With Portuguese cuisine in Dubai currently peaking at Nando’s (okay, a slight exaggeration), there’s plenty of room for a fantastic restaurant to flourish, and Avillez believes that a different style of food and Portuguese hospitality will help it stand out among the 11,000 or so other venues in the city.
And while Portuguese cuisine may not have found its niche in the Middle East yet, Avillez says he sees its influence everywhere.
“Every time I travel worldwide I can see big relations with Portuguese gastronomy. We conquered more than 50 countries and we left a lot of influence. So what we are today is this big melting pot of everything that we did, everything that happened in the past. What I do today is also that. Everything I’ve tasted since I started to eat, but also my history, my genes. Also the history of Portugal and the world.”
Tasca also represents a rest from what Avellez calls the “responsibility” of Belcanto’s Michelin stars.
He compares it to winning gold in the Olympics, saying: “The medal you win and you put in your bedroom and it stays there. The Michelin star they give you and they can take it away after one year. So the responsibility is huge. More than that, for me, I was the first Portuguese in Lisbon to get a Michelin star so it was extra responsibility but also a great honour for me and my team.”
Avillez was also the first to have two stars in Lisbon when Belcanto was awarded its second in 2014, which he calls “special”, but says that all that really matters to him is that “people sit at the table and have an amazing experience”.

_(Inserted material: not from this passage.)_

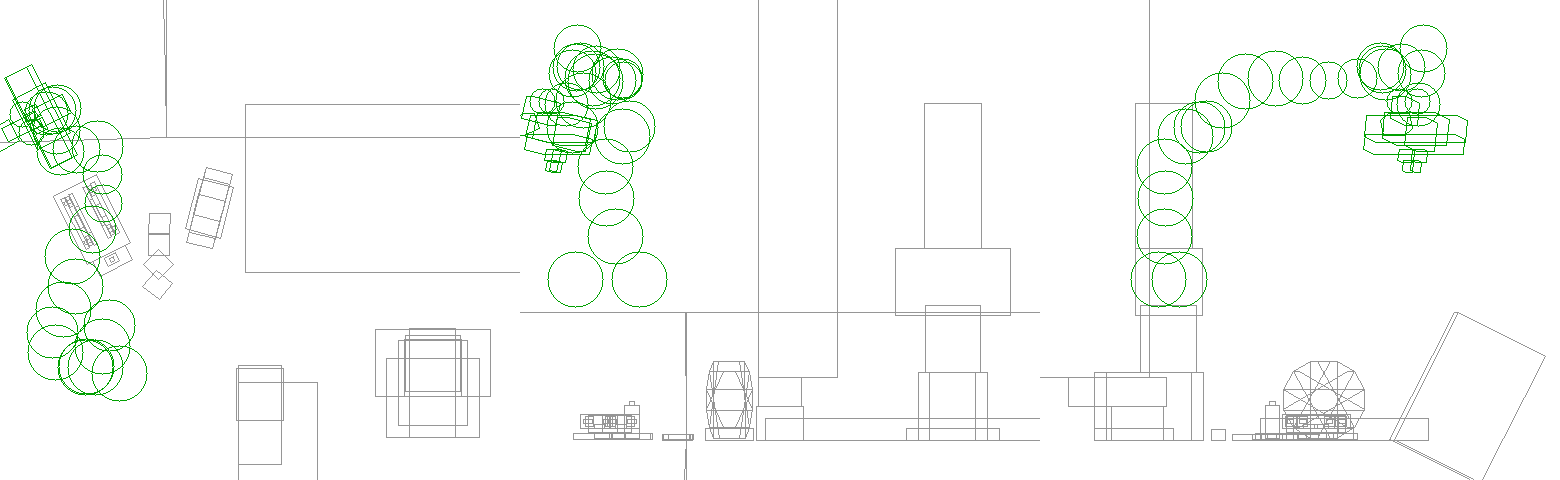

He was perhaps always destined to be among the Michelin greats, with a gastronomic education coming from the likes of Alain Ducasse (one of only two chefs to hold 21 stars in his career) and Ferran Adria (chef of El Bulli, the first restaurant to top the Worlds 50 Best Restaurants list five times), and he holds the pair in high esteem.
“I think both of the different styles were important for me,” he explains. “With Ducasse and the French cuisine I learned more about the basics and the techniques. With Ferran I learned to sit outside the box, and maybe I did an upgrade to not think about the box and to let your creativity go further and further.
“The French had the big tradition in classic food and they developed the so called nouvelle cuisine, but they had a lot of rules. When we think about creativity, the rules start to disappear and the only rule is it has to be very good.
“So I learned that with Ferran. I was with him from season 2007 and I looked every day in his eyes and saw the creativity, but more than that, the genius inside of him and saw the fear inside of him. And that’s human, and that’s very important, and that made me want to be better and better.”
That hunt to keep improving still exists in Avillez, who cites Juan Roca (chef at three star restaurant El Celler de Can Roca in Spain) and Rene Redzepi (of two star Noma in Copenhagen) as two of many chefs around the world that impress him at the moment.
“The good thing about this sector is you learn until you die”, he says. “Even in Portugal when I travel one hour and a half from my house I discover new things. I go to someone’s house and taste a dish I’ve never tasted before.”
Avillez has come a long way from that dream to open a 22-seat restaurant, and he knows it, saying he has “achieved 100 times more than I ever imagined”. But as he continues to learn, he continues to dream bigger and wants to put Portuguese cuisine on the map.
He says: “We want to promote Portugal’s gastronomy, to promote Portugal’s brand all around the world. Maybe one day to have a third Michelin star, maybe one day to go up on the [World’s 50 Best Restaurant’s] list.
“But more than that I need to be comfortable in what I am doing and to maintain the family style management that we have. Now the team’s got bigger with a new family here in Dubai — people from 15-20 different countries. That’s very special.”